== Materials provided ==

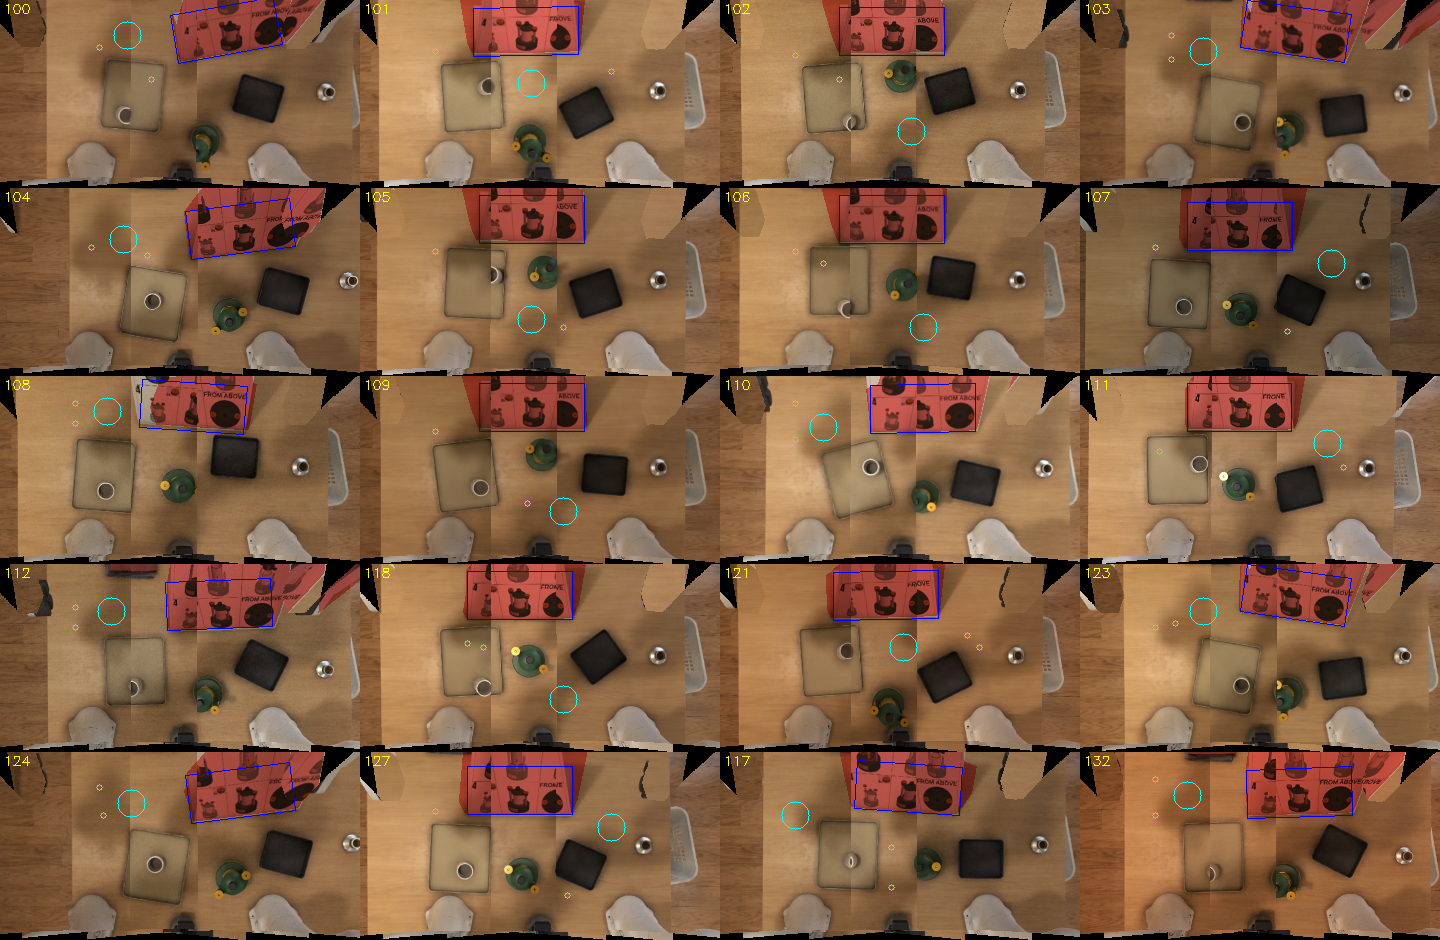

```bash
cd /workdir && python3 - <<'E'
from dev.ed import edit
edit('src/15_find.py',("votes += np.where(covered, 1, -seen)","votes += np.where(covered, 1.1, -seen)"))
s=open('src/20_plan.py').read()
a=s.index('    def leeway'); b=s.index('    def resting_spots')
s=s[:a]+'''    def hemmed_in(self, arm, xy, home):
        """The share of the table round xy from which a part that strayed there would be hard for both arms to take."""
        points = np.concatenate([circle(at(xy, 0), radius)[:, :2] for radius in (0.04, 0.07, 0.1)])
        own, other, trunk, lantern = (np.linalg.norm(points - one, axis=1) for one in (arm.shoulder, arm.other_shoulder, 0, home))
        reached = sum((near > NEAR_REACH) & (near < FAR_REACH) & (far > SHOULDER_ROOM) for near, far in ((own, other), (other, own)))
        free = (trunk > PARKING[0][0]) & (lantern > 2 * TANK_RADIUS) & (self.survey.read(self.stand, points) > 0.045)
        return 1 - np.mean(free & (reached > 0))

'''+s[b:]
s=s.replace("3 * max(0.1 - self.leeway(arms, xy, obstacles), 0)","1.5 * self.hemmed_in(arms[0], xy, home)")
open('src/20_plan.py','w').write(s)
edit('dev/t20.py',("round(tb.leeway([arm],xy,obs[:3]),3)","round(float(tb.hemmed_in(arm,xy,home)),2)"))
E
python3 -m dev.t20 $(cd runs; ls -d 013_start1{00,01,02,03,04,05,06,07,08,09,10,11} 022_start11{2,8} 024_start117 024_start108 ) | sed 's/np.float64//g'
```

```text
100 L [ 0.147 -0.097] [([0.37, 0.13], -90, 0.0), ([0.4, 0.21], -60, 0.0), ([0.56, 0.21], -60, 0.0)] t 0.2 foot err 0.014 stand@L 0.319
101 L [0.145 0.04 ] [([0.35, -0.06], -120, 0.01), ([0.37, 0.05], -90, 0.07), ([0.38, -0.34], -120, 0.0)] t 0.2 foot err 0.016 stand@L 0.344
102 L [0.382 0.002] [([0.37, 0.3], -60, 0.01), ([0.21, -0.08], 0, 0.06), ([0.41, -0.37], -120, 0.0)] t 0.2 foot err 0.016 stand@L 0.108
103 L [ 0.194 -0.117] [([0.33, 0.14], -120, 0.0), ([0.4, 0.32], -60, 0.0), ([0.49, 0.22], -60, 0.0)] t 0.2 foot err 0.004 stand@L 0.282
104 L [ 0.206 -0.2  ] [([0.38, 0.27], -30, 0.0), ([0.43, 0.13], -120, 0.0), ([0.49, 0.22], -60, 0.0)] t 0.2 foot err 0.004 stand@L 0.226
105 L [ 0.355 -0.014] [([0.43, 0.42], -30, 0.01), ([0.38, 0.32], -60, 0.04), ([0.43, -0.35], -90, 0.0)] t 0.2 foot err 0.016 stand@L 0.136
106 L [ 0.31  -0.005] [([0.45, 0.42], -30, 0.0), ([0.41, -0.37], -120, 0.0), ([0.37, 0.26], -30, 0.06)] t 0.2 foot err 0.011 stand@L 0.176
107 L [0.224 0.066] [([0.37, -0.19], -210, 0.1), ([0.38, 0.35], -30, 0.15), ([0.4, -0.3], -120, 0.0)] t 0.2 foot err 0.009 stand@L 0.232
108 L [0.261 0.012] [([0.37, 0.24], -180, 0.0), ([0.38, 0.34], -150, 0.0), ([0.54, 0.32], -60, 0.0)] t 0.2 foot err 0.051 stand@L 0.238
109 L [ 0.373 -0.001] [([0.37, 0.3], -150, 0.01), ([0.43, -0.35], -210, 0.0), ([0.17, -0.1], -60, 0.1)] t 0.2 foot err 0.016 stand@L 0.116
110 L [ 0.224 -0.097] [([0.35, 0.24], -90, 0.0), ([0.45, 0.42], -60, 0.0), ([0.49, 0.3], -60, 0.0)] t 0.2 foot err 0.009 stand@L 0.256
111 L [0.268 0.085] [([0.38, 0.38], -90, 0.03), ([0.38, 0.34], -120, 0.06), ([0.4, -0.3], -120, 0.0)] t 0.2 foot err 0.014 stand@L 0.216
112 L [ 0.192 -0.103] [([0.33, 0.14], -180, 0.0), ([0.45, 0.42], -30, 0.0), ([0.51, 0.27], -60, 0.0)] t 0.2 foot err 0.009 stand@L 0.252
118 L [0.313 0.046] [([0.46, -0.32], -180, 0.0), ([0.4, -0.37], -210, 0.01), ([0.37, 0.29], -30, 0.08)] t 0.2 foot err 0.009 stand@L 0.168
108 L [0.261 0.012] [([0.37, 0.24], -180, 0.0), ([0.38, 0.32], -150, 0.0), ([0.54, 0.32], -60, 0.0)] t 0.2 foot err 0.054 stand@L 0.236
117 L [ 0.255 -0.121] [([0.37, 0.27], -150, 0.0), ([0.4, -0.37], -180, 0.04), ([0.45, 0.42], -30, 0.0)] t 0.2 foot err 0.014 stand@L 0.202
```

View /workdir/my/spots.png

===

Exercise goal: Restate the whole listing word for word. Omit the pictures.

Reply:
```bash
cd /workdir && python3 - <<'E'
from dev.ed import edit
edit('src/15_find.py',("votes += np.where(covered, 1, -seen)","votes += np.where(covered, 1.1, -seen)"))
s=open('src/20_plan.py').read()
a=s.index('    def leeway'); b=s.index('    def resting_spots')
s=s[:a]+'''    def hemmed_in(self, arm, xy, home):
        """The share of the table round xy from which a part that strayed there would be hard for both arms to take."""
        points = np.concatenate([circle(at(xy, 0), radius)[:, :2] for radius in (0.04, 0.07, 0.1)])
        own, other, trunk, lantern = (np.linalg.norm(points - one, axis=1) for one in (arm.shoulder, arm.other_shoulder, 0, home))
        reached = sum((near > NEAR_REACH) & (near < FAR_REACH) & (far > SHOULDER_ROOM) for near, far in ((own, other), (other, own)))
        free = (trunk > PARKING[0][0]) & (lantern > 2 * TANK_RADIUS) & (self.survey.read(self.stand, points) > 0.045)
        return 1 - np.mean(free & (reached > 0))

'''+s[b:]
s=s.replace("3 * max(0.1 - self.leeway(arms, xy, obstacles), 0)","1.5 * self.hemmed_in(arms[0], xy, home)")
open('src/20_plan.py','w').write(s)
edit('dev/t20.py',("round(tb.leeway([arm],xy,obs[:3]),3)","round(float(tb.hemmed_in(arm,xy,home)),2)"))
E
python3 -m dev.t20 $(cd runs; ls -d 013_start1{00,01,02,03,04,05,06,07,08,09,10,11} 022_start11{2,8} 024_start117 024_start108 ) | sed 's/np.float64//g'
```

```text
100 L [ 0.147 -0.097] [([0.37, 0.13], -90, 0.0), ([0.4, 0.21], -60, 0.0), ([0.56, 0.21], -60, 0.0)] t 0.2 foot err 0.014 stand@L 0.319
101 L [0.145 0.04 ] [([0.35, -0.06], -120, 0.01), ([0.37, 0.05], -90, 0.07), ([0.38, -0.34], -120, 0.0)] t 0.2 foot err 0.016 stand@L 0.344
102 L [0.382 0.002] [([0.37, 0.3], -60, 0.01), ([0.21, -0.08], 0, 0.06), ([0.41, -0.37], -120, 0.0)] t 0.2 foot err 0.016 stand@L 0.108
103 L [ 0.194 -0.117] [([0.33, 0.14], -120, 0.0), ([0.4, 0.32], -60, 0.0), ([0.49, 0.22], -60, 0.0)] t 0.2 foot err 0.004 stand@L 0.282
104 L [ 0.206 -0.2  ] [([0.38, 0.27], -30, 0.0), ([0.43, 0.13], -120, 0.0), ([0.49, 0.22], -60, 0.0)] t 0.2 foot err 0.004 stand@L 0.226
105 L [ 0.355 -0.014] [([0.43, 0.42], -30, 0.01), ([0.38, 0.32], -60, 0.04), ([0.43, -0.35], -90, 0.0)] t 0.2 foot err 0.016 stand@L 0.136
106 L [ 0.31  -0.005] [([0.45, 0.42], -30, 0.0), ([0.41, -0.37], -120, 0.0), ([0.37, 0.26], -30, 0.06)] t 0.2 foot err 0.011 stand@L 0.176
107 L [0.224 0.066] [([0.37, -0.19], -210, 0.1), ([0.38, 0.35], -30, 0.15), ([0.4, -0.3], -120, 0.0)] t 0.2 foot err 0.009 stand@L 0.232
108 L [0.261 0.012] [([0.37, 0.24], -180, 0.0), ([0.38, 0.34], -150, 0.0), ([0.54, 0.32], -60, 0.0)] t 0.2 foot err 0.051 stand@L 0.238
109 L [ 0.373 -0.001] [([0.37, 0.3], -150, 0.01), ([0.43, -0.35], -210, 0.0), ([0.17, -0.1], -60, 0.1)] t 0.2 foot err 0.016 stand@L 0.116
110 L [ 0.224 -0.097] [([0.35, 0.24], -90, 0.0), ([0.45, 0.42], -60, 0.0), ([0.49, 0.3], -60, 0.0)] t 0.2 foot err 0.009 stand@L 0.256
111 L [0.268 0.085] [([0.38, 0.38], -90, 0.03), ([0.38, 0.34], -120, 0.06), ([0.4, -0.3], -120, 0.0)] t 0.2 foot err 0.014 stand@L 0.216
112 L [ 0.192 -0.103] [([0.33, 0.14], -180, 0.0), ([0.45, 0.42], -30, 0.0), ([0.51, 0.27], -60, 0.0)] t 0.2 foot err 0.009 stand@L 0.252
118 L [0.313 0.046] [([0.46, -0.32], -180, 0.0), ([0.4, -0.37], -210, 0.01), ([0.37, 0.29], -30, 0.08)] t 0.2 foot err 0.009 stand@L 0.168
108 L [0.261 0.012] [([0.37, 0.24], -180, 0.0), ([0.38, 0.32], -150, 0.0), ([0.54, 0.32], -60, 0.0)] t 0.2 foot err 0.054 stand@L 0.236
117 L [ 0.255 -0.121] [([0.37, 0.27], -150, 0.0), ([0.4, -0.37], -180, 0.04), ([0.45, 0.42], -30, 0.0)] t 0.2 foot err 0.014 stand@L 0.202
```

View /workdir/my/spots.png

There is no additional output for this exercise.